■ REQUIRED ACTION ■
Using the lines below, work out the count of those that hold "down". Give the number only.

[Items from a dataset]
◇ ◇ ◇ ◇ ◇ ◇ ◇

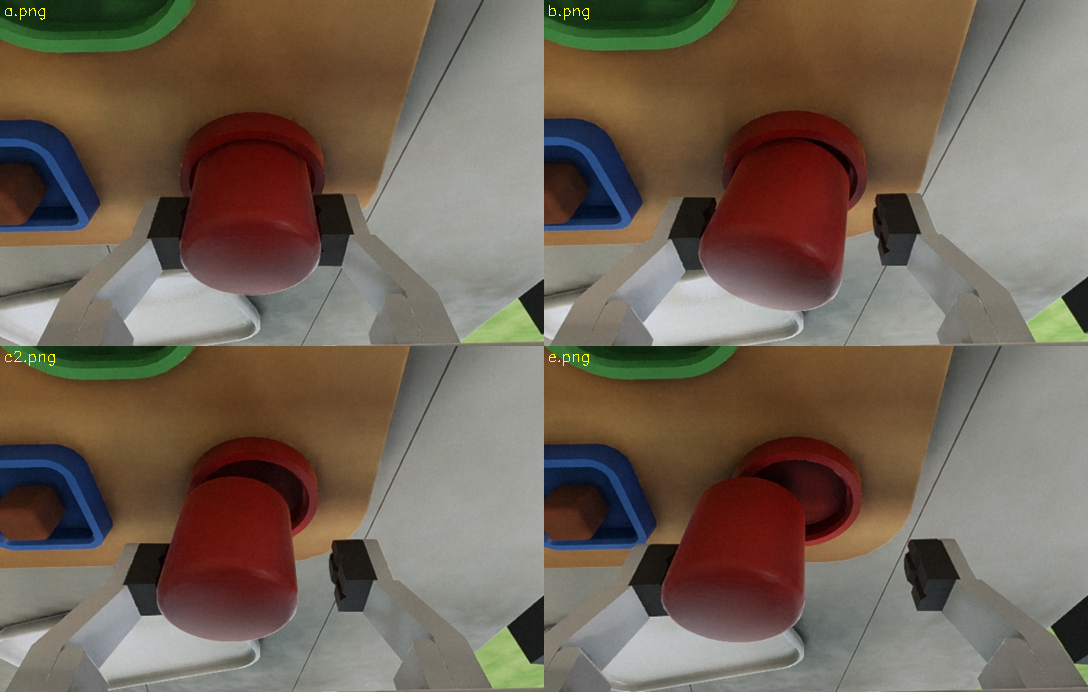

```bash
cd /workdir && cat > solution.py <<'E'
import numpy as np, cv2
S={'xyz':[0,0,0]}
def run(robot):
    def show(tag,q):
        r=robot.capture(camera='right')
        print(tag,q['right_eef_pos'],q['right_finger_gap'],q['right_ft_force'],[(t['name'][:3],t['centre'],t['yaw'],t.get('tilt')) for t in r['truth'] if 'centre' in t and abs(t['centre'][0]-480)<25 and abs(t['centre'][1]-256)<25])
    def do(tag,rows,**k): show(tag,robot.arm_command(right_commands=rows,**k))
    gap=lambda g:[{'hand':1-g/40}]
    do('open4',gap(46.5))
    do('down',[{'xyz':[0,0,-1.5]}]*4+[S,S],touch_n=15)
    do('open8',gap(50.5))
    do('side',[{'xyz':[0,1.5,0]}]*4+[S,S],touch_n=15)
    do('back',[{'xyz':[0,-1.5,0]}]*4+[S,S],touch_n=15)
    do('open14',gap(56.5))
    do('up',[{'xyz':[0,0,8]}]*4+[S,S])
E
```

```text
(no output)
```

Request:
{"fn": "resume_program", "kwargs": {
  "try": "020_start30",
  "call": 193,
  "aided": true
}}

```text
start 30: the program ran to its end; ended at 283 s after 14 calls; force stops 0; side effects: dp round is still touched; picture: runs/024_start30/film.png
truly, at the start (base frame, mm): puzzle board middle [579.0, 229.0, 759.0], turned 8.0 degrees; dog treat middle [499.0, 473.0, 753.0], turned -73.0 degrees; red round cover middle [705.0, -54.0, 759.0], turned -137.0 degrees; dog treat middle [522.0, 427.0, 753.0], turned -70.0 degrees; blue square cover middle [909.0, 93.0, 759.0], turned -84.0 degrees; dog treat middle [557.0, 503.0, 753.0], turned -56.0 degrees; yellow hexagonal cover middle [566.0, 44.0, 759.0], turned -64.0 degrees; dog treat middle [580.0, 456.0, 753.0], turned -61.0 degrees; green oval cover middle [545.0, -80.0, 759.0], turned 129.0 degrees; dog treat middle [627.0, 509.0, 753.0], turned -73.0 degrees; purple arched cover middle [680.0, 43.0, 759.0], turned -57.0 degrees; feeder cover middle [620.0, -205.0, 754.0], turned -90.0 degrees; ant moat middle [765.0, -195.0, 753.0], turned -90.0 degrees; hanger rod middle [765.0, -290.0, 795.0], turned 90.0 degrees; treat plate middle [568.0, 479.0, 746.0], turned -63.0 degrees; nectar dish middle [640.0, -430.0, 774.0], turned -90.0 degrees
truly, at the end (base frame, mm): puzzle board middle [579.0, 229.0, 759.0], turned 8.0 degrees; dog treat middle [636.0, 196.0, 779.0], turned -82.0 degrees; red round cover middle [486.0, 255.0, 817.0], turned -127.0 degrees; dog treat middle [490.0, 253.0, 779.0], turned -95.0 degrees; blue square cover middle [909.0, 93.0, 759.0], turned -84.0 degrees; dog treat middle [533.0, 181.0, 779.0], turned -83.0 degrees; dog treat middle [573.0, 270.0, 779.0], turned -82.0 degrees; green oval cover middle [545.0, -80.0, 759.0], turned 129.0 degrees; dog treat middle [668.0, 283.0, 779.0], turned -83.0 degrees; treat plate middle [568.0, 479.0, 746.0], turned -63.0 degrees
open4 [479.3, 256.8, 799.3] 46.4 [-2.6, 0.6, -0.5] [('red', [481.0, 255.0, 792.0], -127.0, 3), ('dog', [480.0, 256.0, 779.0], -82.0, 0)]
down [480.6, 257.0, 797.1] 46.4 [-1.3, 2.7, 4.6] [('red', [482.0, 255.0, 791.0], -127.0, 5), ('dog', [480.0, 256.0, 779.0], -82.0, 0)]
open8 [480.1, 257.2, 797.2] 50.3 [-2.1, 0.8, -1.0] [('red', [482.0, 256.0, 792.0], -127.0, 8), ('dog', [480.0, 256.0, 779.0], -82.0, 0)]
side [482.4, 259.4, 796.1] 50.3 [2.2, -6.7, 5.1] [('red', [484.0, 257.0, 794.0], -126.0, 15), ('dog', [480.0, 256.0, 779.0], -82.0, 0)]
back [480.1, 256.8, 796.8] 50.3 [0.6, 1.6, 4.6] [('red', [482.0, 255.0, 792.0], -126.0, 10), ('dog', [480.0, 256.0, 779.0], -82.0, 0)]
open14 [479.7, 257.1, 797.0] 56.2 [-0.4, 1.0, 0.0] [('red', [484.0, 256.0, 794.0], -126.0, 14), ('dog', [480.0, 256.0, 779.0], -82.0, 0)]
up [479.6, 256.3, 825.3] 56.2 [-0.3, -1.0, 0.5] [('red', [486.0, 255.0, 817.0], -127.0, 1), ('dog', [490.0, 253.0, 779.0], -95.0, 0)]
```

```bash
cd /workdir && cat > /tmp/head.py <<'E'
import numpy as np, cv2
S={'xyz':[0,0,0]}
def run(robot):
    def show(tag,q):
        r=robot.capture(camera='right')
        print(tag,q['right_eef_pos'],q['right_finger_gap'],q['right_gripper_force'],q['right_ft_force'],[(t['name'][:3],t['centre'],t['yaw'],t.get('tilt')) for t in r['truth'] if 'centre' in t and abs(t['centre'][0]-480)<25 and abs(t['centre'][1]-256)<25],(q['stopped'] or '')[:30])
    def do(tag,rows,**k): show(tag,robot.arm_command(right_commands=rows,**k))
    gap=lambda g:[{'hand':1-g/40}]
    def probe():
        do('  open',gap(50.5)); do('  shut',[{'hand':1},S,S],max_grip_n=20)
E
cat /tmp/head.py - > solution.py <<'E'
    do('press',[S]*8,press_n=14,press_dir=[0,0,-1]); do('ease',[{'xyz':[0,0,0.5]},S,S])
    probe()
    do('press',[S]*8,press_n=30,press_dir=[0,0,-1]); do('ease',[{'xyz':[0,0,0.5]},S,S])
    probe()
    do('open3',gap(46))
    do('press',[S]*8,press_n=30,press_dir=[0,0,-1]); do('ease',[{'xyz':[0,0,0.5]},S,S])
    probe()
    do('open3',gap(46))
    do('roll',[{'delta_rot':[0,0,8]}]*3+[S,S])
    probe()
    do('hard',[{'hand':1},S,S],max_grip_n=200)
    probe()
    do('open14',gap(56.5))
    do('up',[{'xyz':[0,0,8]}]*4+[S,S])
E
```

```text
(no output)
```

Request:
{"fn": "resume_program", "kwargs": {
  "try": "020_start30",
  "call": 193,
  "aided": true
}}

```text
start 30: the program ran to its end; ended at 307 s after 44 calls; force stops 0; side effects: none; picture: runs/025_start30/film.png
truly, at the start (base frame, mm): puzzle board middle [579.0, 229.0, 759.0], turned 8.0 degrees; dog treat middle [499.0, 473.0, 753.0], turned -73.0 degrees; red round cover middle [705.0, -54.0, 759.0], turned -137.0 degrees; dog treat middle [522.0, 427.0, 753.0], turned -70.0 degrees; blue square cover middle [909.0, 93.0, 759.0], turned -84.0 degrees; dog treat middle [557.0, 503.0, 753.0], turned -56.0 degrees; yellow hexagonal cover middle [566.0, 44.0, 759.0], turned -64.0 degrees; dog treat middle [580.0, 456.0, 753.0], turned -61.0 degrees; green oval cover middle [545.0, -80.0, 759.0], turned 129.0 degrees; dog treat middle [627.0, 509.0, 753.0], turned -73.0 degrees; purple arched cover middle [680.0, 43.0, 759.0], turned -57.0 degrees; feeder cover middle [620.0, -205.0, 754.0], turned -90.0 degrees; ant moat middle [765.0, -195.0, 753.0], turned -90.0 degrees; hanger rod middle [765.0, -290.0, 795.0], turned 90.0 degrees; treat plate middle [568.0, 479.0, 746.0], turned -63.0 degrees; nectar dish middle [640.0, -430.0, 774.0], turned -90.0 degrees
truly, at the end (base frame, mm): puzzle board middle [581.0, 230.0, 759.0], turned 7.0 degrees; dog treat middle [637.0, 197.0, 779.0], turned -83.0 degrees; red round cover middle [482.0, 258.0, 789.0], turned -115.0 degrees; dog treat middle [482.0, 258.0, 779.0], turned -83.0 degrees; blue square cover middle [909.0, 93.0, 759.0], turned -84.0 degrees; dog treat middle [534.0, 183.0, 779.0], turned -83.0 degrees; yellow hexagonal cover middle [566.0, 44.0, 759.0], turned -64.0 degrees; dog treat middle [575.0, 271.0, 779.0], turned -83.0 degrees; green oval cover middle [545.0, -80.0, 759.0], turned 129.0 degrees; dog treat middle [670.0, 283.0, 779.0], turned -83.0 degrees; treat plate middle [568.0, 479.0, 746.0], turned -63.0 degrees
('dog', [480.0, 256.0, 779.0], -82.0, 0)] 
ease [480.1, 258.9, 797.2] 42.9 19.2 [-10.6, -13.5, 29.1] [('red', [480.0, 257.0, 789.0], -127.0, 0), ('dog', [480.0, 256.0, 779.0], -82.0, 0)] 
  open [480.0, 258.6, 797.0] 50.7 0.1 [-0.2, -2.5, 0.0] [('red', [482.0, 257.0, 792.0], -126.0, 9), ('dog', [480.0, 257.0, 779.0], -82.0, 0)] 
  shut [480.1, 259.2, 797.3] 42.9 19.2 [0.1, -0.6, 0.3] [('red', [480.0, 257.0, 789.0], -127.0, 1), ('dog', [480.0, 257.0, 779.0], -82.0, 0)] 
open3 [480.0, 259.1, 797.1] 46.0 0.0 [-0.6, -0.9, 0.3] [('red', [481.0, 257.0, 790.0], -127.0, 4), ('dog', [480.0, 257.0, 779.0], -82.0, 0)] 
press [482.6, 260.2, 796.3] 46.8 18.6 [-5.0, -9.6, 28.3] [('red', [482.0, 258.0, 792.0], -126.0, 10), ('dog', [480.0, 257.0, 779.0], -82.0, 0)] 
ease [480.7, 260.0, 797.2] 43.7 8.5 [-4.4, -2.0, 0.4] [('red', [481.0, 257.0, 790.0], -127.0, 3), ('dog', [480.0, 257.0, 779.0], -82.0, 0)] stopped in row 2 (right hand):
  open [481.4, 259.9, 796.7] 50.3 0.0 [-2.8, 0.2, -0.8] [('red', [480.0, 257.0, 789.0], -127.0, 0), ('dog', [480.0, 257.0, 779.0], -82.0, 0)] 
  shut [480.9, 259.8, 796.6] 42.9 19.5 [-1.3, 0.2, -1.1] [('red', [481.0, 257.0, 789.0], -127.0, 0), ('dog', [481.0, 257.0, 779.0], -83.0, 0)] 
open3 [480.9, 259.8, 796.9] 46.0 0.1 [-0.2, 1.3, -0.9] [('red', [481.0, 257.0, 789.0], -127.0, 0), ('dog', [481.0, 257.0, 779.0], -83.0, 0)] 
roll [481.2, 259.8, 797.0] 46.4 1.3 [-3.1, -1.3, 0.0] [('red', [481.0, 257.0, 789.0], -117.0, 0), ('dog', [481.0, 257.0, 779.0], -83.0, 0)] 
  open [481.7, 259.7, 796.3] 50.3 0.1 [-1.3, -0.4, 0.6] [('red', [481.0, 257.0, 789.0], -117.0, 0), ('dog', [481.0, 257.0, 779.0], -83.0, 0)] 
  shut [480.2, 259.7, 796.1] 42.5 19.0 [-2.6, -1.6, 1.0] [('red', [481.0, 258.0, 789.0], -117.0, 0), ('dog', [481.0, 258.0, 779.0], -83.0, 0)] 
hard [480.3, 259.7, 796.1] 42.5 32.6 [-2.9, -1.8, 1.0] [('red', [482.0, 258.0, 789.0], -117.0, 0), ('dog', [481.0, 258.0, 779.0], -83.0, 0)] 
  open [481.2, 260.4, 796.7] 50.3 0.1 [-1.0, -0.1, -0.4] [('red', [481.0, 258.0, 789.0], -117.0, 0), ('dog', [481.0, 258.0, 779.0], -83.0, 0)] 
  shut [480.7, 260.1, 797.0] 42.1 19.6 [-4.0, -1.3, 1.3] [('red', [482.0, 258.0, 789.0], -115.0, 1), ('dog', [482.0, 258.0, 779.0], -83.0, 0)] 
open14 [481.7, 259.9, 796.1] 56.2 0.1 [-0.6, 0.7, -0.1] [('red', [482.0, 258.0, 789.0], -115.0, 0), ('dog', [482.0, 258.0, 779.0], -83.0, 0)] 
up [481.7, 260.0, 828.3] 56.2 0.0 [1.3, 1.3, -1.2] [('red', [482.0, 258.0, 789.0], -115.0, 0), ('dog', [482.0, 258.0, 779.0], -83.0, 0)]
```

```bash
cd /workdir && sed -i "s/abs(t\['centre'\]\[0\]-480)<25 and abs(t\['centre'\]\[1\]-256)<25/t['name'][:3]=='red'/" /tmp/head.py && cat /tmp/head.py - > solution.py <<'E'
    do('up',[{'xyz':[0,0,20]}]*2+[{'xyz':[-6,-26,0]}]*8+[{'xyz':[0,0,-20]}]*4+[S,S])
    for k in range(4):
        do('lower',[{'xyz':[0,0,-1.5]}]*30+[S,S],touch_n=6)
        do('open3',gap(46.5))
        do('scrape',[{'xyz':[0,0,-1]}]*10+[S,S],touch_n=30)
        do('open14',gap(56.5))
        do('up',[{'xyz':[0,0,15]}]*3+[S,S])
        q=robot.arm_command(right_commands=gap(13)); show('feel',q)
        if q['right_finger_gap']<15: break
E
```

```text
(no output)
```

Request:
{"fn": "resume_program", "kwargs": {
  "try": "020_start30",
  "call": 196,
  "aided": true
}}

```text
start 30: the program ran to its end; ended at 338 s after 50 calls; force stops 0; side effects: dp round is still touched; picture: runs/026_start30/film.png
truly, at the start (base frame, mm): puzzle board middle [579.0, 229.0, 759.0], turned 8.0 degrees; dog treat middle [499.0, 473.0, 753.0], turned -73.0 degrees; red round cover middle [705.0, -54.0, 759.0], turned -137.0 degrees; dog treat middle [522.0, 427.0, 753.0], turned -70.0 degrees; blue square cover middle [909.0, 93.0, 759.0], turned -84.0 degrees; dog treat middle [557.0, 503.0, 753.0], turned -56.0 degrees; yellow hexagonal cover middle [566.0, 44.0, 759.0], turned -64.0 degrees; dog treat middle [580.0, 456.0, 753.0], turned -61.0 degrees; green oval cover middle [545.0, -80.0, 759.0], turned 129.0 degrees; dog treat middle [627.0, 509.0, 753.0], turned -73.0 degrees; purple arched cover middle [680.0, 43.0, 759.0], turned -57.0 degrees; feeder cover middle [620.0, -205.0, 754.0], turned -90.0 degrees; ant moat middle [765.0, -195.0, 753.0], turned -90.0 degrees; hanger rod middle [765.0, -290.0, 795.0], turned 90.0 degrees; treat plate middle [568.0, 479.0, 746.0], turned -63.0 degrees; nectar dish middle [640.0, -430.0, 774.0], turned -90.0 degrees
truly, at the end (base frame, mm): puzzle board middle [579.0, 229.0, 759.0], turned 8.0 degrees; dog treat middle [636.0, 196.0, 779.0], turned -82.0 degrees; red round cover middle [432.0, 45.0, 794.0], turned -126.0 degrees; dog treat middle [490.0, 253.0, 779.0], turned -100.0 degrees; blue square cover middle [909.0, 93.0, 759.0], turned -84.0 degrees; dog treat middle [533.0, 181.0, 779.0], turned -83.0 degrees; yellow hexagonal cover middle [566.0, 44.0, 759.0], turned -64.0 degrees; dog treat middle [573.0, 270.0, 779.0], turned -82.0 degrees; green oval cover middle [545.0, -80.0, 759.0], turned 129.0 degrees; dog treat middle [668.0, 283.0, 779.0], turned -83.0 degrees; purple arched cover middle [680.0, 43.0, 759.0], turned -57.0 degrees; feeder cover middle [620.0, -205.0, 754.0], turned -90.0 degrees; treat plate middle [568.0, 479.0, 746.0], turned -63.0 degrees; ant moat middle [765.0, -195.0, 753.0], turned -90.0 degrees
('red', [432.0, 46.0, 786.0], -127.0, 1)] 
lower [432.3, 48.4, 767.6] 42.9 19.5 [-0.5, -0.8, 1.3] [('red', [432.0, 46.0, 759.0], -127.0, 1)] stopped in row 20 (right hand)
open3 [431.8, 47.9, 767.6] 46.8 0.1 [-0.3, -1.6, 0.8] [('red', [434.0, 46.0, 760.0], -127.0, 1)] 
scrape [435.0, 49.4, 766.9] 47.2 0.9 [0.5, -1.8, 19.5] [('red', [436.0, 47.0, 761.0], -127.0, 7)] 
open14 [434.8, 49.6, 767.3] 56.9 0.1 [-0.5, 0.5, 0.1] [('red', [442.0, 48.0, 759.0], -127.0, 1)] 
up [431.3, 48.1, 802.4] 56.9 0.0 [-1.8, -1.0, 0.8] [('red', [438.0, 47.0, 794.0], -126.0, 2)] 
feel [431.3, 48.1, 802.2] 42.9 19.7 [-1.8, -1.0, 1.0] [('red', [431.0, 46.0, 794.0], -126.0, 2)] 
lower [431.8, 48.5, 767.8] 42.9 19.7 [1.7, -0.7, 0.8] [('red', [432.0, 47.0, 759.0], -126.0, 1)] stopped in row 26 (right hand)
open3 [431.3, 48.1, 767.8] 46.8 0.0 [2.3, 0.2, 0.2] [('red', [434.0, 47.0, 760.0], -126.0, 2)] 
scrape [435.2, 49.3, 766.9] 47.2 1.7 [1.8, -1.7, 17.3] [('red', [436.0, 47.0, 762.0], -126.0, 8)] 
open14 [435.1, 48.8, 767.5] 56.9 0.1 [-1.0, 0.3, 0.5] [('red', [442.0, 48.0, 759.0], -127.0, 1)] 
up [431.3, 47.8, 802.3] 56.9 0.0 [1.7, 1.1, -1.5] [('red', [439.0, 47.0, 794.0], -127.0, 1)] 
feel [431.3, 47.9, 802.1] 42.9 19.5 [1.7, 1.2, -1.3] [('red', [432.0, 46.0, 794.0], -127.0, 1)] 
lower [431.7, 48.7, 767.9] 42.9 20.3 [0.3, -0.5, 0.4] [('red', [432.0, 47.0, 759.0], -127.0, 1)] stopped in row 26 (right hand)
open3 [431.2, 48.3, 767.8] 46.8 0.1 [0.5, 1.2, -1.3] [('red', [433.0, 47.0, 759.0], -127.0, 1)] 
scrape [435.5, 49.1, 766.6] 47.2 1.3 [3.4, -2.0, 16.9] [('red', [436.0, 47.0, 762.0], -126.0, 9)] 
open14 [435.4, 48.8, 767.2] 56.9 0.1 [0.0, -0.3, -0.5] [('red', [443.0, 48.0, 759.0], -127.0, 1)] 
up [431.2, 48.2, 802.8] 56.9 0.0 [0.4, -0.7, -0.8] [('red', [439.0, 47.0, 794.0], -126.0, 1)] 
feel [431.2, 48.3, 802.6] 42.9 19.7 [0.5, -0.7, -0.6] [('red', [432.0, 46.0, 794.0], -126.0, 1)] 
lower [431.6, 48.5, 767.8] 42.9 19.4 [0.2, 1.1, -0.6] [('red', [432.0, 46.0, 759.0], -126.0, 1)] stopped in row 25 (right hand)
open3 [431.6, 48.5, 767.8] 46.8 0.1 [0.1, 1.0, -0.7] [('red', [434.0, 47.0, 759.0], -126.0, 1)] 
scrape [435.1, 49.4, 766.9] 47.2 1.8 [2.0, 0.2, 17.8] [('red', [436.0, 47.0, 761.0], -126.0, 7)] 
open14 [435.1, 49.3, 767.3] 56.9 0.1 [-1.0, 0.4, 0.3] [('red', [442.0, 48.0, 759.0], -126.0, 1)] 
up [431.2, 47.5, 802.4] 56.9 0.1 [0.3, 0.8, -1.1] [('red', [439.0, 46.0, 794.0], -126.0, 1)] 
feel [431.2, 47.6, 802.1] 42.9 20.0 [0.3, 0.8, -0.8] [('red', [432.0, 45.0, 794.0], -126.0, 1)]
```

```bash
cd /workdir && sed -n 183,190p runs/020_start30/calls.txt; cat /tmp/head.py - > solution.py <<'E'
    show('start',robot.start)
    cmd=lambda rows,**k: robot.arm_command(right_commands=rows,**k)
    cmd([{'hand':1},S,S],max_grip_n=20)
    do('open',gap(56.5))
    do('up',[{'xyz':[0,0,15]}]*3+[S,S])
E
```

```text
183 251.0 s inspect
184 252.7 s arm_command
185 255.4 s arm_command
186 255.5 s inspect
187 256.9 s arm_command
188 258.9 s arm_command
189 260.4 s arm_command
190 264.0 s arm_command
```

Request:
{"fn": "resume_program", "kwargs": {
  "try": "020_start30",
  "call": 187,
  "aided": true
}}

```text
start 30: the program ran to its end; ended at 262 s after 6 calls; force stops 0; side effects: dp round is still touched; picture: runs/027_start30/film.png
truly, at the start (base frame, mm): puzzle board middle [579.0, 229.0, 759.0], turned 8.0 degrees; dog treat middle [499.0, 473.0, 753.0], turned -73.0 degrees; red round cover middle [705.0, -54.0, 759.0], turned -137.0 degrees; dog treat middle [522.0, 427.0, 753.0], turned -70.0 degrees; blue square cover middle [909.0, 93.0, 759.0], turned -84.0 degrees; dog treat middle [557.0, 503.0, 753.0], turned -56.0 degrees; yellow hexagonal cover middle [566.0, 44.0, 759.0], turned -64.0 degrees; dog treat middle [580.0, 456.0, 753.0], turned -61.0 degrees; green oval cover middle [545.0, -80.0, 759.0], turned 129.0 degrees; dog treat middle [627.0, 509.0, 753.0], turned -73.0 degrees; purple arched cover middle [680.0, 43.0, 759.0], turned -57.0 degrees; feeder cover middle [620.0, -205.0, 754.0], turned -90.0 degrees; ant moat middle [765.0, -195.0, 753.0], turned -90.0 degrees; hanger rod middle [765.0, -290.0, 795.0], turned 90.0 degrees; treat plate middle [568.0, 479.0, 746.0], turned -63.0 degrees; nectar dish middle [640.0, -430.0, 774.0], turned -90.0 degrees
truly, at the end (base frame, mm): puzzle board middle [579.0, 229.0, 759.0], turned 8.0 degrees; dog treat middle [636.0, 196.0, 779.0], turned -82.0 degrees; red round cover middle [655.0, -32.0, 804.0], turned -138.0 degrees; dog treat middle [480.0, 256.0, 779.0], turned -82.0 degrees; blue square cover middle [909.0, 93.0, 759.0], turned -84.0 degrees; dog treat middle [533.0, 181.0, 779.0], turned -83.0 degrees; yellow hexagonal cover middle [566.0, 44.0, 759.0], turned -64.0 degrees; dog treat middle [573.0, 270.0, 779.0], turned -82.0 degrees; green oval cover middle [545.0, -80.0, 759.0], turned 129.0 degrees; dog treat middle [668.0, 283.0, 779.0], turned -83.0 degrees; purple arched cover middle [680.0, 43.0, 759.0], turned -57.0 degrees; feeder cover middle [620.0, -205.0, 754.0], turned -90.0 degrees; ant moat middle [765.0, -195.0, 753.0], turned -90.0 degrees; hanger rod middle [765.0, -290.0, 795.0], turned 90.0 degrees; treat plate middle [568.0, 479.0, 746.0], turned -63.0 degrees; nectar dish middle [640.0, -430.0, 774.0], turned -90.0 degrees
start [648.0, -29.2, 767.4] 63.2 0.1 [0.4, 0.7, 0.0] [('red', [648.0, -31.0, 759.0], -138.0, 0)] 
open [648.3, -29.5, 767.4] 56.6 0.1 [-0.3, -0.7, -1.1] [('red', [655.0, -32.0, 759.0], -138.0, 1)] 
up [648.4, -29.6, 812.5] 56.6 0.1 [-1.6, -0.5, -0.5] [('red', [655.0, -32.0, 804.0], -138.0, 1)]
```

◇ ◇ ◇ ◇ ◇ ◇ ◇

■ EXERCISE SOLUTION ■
2